Phil Mickelson opened with a 69 and felt like he got off easy by playing in the morning. Mickelson was concerned about some hole locations being too close to the edge of slopes, and he pleaded with the R&A to let go of its ego and “just set the course up the way the best players can win.”
Some of the best did just fine.
“Anytime you shoot under par in an Open – or a major, for that matter – you have to be putting at least somewhat decent,” Johnson said. “And I putted great. I made some nice birdie putts and obviously that one for eagle. But I struck some really nice, solid par putts. That’s what you’ve got to do to stay in it.”
Rafael Cabrera-Bello of Spain joined O’Meara at 67, and the group at 68 included Dustin Johnson and Brandt Snedeker, who each have contended on Sunday over the past two years in the British Open. Two-time major champion Angel Cabrera, who lost in a playoff at the Masters this year, and 19-year-old Jordan Spieth were among the group at 69.
It was a beautiful day along the Firth of Forth. And it was hard work.
No one felt safe until the ball stopped bouncing along the crusty fairways.
“I haven’t seen anything like this,” said Snedeker, who tied the 36-hole British Open record a year ago at Royal Lytham & St. Annes in Lancashire, England. “I’ve played in, I think, five Opens. This is completely new to me – foreign to see a 2-iron going 300 yards. You have got to be wary of how you’re shaping your golf ball, and what shot selections you’re using on the greens.”
Rory McIlroy never looked comfortable, and it caught up with him. A bogey-bogey finish gave him a 79, his highest score at the British Open since that 80 in the vicious wind of St.
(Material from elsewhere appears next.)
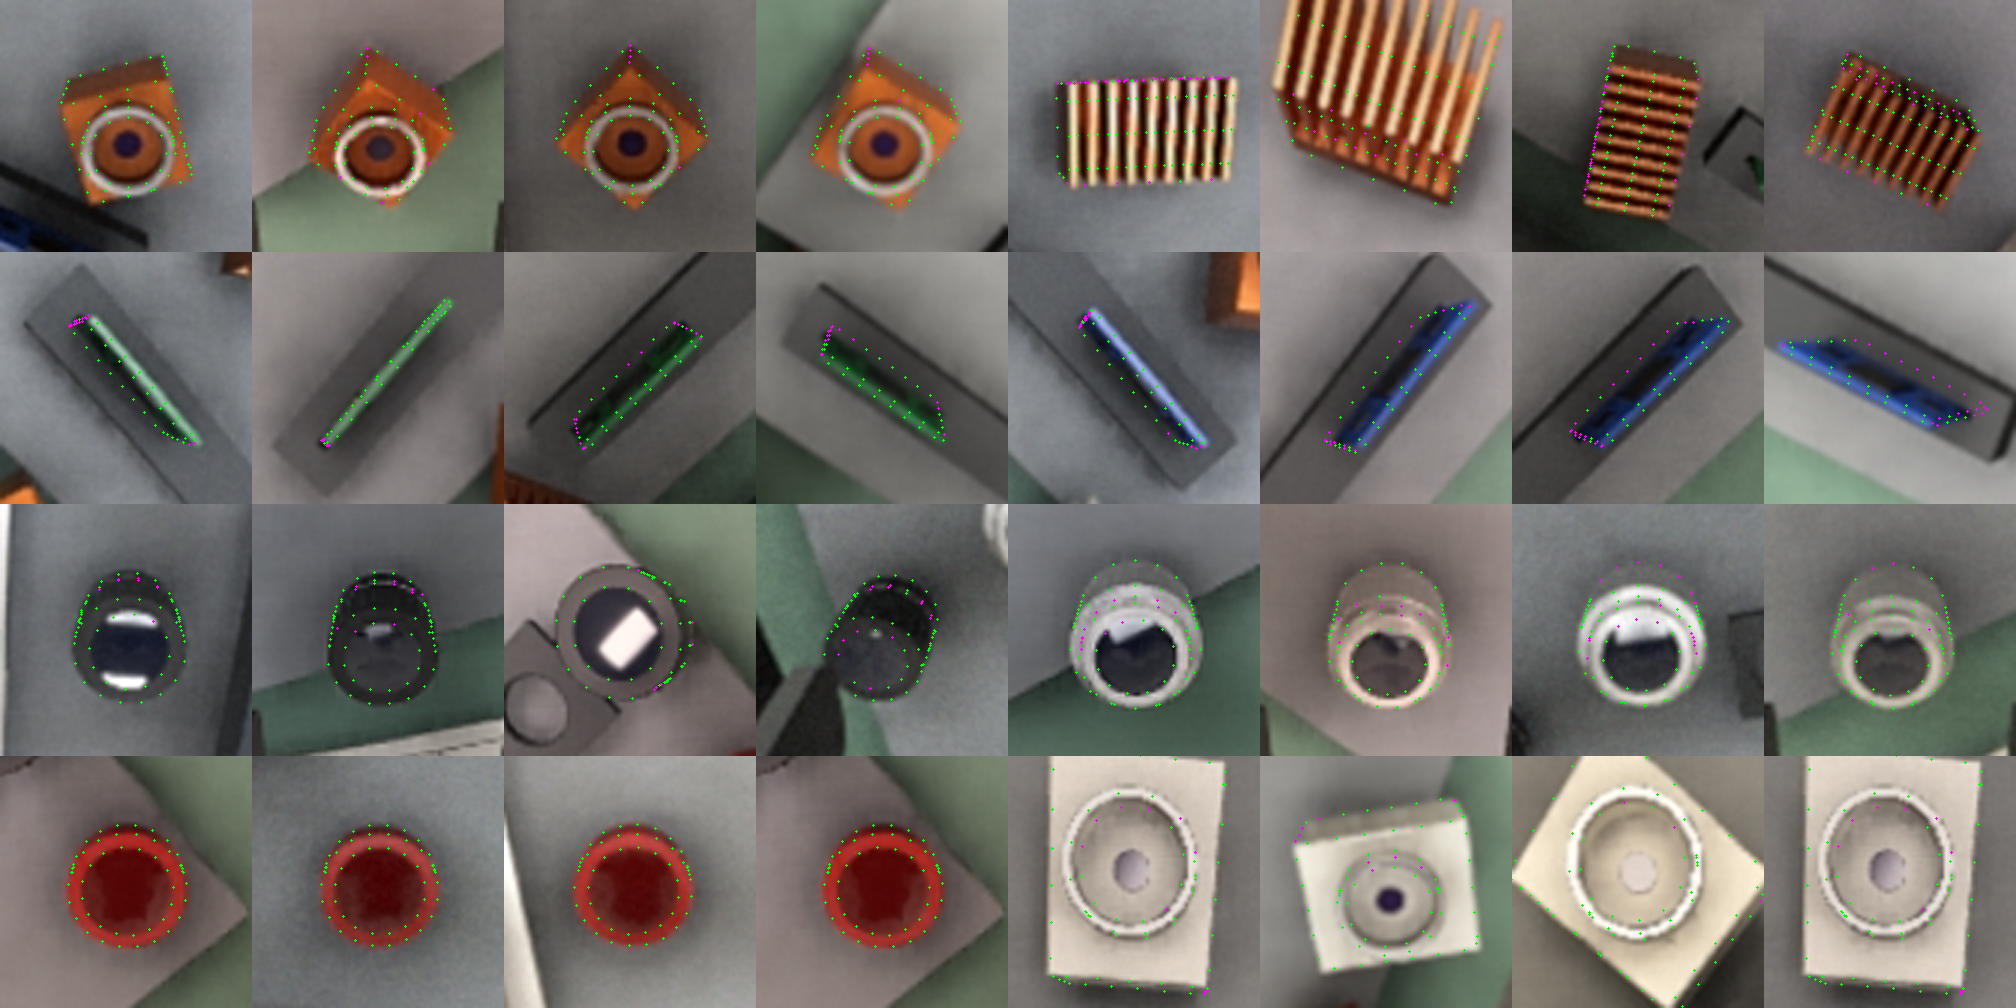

Andrews in Scotland in 2010.
He had some company.
Luke Donald, another former No. 1 player in the world, shot 80. Nick Faldo celebrated his 56th birthday with a 79.
It was tough all day.
Ninety-eight players in the 156-man field had at least a double-bogey on their scorecards. Former U.S. Open champion Lucas Glover might have summed it up best when he took to Twitter after opening with an 80.
“Muirfield 1, Me 0.”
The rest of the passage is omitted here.